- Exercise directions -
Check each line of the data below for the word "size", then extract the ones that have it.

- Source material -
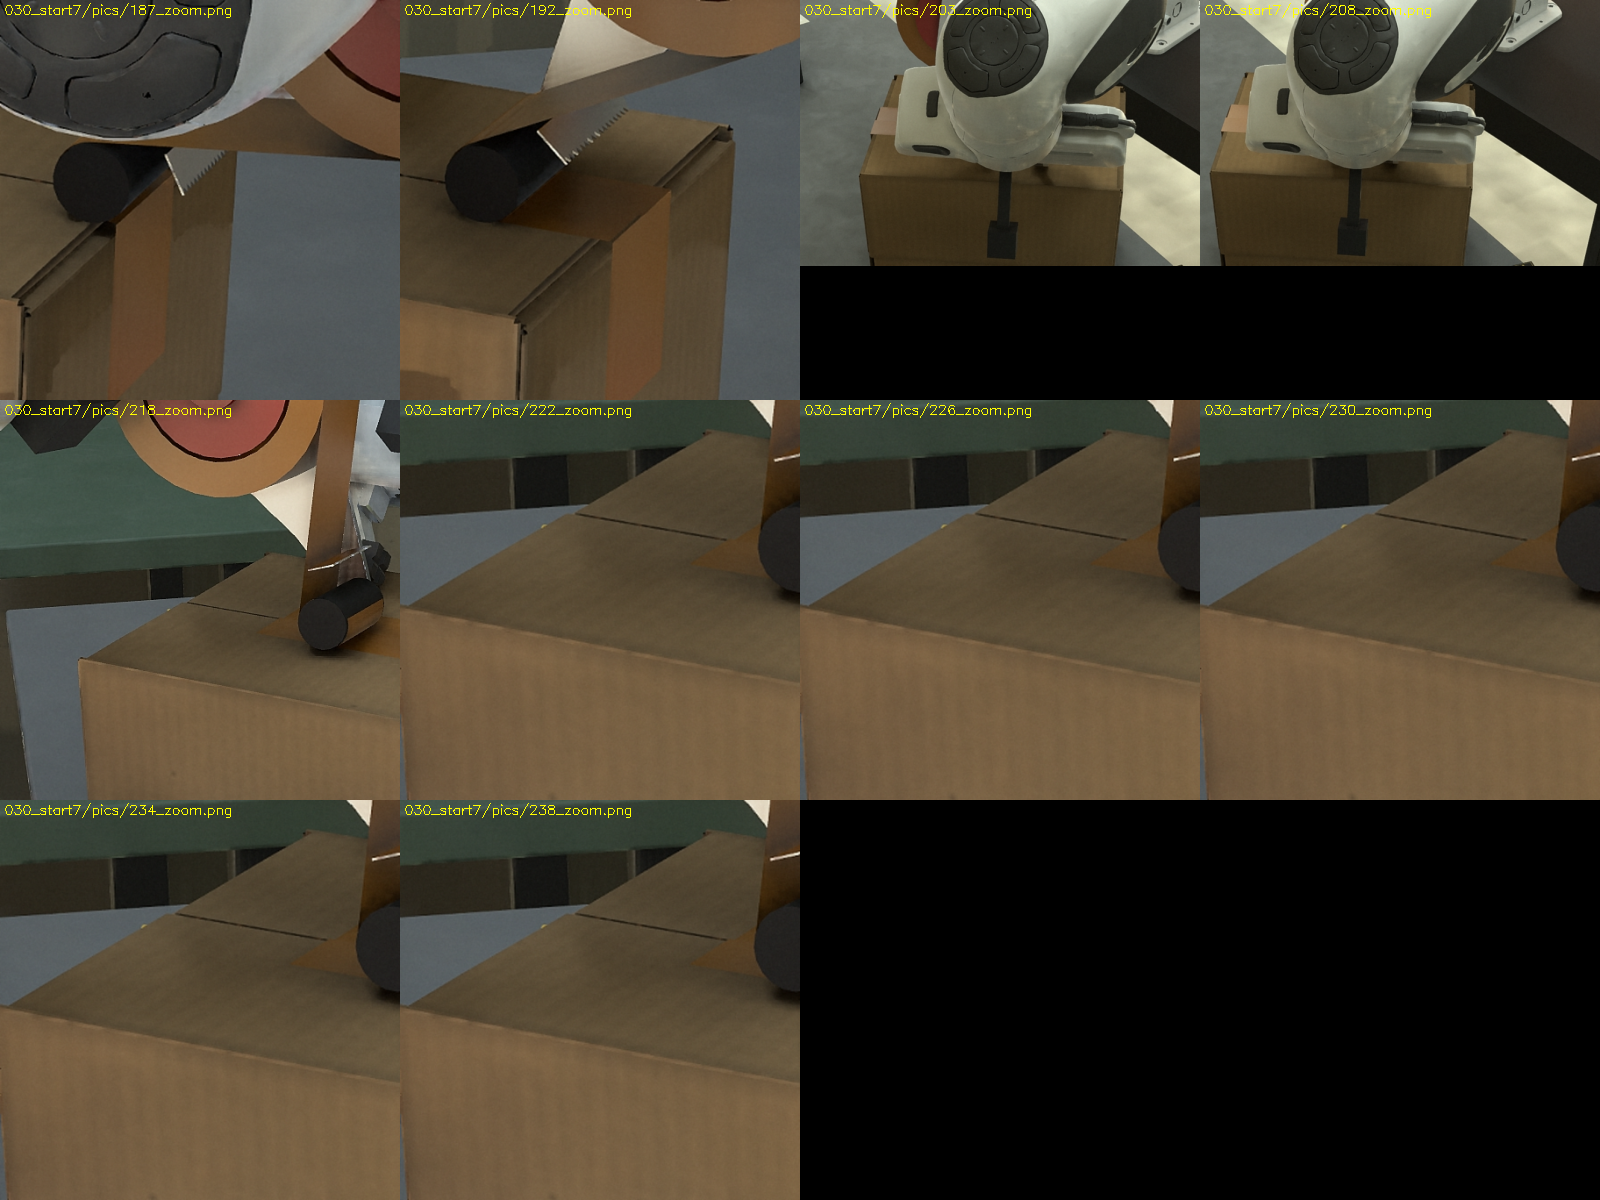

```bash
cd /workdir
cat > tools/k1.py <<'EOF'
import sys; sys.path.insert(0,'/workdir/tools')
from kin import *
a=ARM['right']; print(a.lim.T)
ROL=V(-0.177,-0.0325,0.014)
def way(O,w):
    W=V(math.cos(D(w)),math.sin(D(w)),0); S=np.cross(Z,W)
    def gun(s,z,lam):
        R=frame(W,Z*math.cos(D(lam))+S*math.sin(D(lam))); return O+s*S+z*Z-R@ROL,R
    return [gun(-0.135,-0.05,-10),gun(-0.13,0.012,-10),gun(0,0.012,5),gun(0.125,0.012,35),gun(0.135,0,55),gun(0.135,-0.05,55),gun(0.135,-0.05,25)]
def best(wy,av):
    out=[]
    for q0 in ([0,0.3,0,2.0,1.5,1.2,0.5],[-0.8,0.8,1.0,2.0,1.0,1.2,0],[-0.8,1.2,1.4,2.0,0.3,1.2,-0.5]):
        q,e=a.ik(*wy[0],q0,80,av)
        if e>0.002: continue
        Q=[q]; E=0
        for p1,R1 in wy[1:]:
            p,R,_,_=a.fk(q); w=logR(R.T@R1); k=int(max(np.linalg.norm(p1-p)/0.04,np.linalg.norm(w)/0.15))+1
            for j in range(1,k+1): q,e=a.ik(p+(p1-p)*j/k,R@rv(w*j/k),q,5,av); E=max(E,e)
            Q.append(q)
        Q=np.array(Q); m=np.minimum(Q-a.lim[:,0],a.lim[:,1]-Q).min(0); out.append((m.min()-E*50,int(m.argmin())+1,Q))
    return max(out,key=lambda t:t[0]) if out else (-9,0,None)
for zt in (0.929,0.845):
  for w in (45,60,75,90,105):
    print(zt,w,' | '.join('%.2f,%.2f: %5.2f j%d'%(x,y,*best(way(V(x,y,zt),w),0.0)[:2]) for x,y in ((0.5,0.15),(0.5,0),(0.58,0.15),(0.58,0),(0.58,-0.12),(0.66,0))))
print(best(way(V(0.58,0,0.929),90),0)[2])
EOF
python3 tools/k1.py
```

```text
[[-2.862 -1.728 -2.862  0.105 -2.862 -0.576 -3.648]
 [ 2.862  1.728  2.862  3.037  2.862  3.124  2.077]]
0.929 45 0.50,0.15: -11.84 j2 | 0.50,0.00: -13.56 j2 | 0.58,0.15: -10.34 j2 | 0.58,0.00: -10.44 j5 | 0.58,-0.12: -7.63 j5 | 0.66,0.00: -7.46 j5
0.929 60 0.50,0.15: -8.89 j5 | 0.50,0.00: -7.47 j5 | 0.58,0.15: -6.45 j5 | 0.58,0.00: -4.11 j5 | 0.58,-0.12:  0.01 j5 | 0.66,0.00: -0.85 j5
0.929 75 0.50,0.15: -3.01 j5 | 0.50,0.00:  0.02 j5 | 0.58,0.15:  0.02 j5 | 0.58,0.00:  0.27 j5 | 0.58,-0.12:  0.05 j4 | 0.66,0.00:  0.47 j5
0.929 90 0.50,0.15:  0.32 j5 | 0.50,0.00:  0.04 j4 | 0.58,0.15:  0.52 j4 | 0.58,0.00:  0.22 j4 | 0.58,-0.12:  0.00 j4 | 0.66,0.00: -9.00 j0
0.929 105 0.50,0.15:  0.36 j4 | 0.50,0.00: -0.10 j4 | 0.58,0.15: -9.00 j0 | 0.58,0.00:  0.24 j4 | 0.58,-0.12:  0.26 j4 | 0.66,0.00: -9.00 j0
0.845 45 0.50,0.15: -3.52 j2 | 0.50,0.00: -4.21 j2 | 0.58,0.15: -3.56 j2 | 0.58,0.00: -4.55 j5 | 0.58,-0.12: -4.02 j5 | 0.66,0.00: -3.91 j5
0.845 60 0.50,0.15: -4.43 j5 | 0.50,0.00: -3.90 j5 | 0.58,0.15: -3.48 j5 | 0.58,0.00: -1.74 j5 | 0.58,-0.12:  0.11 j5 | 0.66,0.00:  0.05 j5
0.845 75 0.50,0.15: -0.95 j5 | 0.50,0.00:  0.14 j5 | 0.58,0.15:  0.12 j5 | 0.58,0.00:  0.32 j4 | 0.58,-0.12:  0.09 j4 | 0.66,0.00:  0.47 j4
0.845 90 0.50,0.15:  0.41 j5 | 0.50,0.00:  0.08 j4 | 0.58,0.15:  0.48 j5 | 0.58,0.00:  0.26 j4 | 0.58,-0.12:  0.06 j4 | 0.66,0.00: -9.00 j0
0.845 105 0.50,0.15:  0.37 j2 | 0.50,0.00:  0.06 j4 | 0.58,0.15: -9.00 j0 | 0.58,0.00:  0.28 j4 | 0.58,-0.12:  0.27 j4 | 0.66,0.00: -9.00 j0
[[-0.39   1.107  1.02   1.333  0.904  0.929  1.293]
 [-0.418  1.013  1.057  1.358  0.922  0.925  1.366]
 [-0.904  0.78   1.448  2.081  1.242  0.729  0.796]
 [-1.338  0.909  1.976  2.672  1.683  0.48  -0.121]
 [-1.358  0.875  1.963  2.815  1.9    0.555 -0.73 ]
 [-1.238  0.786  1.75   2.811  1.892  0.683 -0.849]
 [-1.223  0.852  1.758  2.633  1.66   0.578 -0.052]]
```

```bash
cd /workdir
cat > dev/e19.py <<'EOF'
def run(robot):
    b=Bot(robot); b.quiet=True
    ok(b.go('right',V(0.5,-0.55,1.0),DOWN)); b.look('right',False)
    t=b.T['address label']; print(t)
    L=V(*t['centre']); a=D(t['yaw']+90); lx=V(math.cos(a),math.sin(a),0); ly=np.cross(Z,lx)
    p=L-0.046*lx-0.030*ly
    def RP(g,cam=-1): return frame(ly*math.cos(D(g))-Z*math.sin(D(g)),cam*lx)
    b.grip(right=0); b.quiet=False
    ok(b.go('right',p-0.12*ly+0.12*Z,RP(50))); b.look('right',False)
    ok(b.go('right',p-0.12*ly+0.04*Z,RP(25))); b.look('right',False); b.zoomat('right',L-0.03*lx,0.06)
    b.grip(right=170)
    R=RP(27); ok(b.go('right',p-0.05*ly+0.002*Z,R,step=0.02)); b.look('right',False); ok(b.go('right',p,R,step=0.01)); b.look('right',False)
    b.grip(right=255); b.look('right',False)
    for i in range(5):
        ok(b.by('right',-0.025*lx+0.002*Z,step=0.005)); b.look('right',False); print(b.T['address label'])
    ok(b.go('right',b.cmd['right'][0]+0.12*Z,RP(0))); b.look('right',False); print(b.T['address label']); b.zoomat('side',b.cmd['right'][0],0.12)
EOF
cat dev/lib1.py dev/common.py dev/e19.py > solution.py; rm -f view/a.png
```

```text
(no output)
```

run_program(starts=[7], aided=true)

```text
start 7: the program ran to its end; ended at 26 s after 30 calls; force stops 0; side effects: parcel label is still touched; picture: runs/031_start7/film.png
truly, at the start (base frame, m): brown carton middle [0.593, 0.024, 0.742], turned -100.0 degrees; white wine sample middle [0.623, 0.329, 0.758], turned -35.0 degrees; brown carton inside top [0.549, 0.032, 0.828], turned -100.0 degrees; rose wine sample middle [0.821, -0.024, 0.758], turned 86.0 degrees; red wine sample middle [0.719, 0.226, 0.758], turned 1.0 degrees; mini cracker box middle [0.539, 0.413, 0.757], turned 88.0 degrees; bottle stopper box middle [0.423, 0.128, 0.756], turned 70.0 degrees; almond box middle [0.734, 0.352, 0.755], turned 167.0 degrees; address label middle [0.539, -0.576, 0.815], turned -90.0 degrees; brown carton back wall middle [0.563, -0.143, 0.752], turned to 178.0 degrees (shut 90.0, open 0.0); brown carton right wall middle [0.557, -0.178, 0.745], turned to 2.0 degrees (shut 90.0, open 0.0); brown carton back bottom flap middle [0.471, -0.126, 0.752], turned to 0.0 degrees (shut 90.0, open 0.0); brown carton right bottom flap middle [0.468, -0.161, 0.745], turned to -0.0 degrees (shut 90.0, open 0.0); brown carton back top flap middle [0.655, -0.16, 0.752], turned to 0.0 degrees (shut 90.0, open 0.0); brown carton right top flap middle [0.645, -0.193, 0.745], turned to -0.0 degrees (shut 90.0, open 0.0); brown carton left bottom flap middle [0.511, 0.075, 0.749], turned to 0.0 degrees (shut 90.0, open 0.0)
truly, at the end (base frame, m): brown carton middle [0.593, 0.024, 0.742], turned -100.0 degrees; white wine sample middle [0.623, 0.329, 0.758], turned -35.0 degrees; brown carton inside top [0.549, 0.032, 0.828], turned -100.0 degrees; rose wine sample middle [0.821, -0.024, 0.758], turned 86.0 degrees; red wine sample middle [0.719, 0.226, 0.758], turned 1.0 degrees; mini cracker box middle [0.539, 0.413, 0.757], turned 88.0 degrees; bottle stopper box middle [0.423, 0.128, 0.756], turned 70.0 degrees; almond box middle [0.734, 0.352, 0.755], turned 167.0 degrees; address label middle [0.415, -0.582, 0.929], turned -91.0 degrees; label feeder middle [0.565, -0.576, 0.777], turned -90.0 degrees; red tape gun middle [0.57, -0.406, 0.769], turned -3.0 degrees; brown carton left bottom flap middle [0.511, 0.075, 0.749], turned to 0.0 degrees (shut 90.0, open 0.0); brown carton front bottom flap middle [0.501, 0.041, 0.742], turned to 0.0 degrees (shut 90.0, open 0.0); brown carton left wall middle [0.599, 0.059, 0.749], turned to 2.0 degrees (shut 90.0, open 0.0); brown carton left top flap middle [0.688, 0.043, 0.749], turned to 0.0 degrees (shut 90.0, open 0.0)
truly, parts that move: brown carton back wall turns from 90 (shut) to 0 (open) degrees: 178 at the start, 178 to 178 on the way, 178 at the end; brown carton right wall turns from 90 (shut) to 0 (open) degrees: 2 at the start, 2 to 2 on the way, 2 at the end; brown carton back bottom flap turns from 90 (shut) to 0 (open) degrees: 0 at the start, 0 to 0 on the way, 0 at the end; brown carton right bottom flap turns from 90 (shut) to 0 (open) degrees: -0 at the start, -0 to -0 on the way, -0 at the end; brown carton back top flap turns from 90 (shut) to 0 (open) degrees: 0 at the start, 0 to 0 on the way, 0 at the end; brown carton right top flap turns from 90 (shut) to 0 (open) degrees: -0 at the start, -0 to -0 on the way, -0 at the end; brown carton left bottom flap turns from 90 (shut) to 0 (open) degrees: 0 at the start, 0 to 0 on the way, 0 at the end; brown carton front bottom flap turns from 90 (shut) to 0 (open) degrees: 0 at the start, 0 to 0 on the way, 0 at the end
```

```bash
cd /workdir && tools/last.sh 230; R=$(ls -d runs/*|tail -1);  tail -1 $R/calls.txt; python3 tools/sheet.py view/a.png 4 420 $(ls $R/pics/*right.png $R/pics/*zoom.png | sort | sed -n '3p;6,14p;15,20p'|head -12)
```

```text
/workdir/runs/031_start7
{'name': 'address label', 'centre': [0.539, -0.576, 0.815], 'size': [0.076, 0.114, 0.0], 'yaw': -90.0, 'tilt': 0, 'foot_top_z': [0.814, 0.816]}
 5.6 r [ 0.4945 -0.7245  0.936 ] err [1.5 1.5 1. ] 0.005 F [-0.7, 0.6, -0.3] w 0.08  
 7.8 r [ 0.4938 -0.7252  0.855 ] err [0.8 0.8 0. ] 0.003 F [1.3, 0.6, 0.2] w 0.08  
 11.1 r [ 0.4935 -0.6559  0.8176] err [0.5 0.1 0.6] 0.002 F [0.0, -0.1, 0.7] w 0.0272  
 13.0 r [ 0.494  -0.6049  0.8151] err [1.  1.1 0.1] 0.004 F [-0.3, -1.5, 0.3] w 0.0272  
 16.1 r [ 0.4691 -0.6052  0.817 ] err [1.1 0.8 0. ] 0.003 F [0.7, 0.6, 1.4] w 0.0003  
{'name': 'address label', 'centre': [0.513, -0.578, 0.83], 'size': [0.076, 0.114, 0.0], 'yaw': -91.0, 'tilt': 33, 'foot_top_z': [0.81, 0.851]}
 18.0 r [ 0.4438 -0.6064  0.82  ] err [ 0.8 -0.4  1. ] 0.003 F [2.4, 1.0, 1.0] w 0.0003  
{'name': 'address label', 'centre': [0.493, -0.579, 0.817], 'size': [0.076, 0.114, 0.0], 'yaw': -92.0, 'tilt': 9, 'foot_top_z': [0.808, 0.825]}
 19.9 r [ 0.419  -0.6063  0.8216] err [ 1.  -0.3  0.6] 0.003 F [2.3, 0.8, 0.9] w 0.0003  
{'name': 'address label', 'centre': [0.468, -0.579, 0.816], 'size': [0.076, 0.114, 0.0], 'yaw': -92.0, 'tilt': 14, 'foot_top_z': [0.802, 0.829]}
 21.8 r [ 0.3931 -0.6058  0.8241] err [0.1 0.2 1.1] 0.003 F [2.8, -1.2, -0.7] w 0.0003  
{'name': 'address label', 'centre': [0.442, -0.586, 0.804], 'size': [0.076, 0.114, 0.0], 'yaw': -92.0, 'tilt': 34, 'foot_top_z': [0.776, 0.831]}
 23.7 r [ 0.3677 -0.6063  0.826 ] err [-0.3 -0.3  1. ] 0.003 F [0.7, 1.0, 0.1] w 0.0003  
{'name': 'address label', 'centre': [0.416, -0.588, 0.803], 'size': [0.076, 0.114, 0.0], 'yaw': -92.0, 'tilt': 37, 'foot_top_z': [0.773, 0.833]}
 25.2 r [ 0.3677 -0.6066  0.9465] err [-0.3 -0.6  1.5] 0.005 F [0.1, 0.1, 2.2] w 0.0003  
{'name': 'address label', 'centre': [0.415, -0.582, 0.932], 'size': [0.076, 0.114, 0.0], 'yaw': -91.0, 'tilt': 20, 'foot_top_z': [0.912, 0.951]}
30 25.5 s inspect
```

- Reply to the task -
{'name': 'address label', 'centre': [0.539, -0.576, 0.815], 'size': [0.076, 0.114, 0.0], 'yaw': -90.0, 'tilt': 0, 'foot_top_z': [0.814, 0.816]}
{'name': 'address label', 'centre': [0.513, -0.578, 0.83], 'size': [0.076, 0.114, 0.0], 'yaw': -91.0, 'tilt': 33, 'foot_top_z': [0.81, 0.851]}
{'name': 'address label', 'centre': [0.493, -0.579, 0.817], 'size': [0.076, 0.114, 0.0], 'yaw': -92.0, 'tilt': 9, 'foot_top_z': [0.808, 0.825]}
{'name': 'address label', 'centre': [0.468, -0.579, 0.816], 'size': [0.076, 0.114, 0.0], 'yaw': -92.0, 'tilt': 14, 'foot_top_z': [0.802, 0.829]}
{'name': 'address label', 'centre': [0.442, -0.586, 0.804], 'size': [0.076, 0.114, 0.0], 'yaw': -92.0, 'tilt': 34, 'foot_top_z': [0.776, 0.831]}
{'name': 'address label', 'centre': [0.416, -0.588, 0.803], 'size': [0.076, 0.114, 0.0], 'yaw': -92.0, 'tilt': 37, 'foot_top_z': [0.773, 0.833]}
{'name': 'address label', 'centre': [0.415, -0.582, 0.932], 'size': [0.076, 0.114, 0.0], 'yaw': -91.0, 'tilt': 20, 'foot_top_z': [0.912, 0.951]}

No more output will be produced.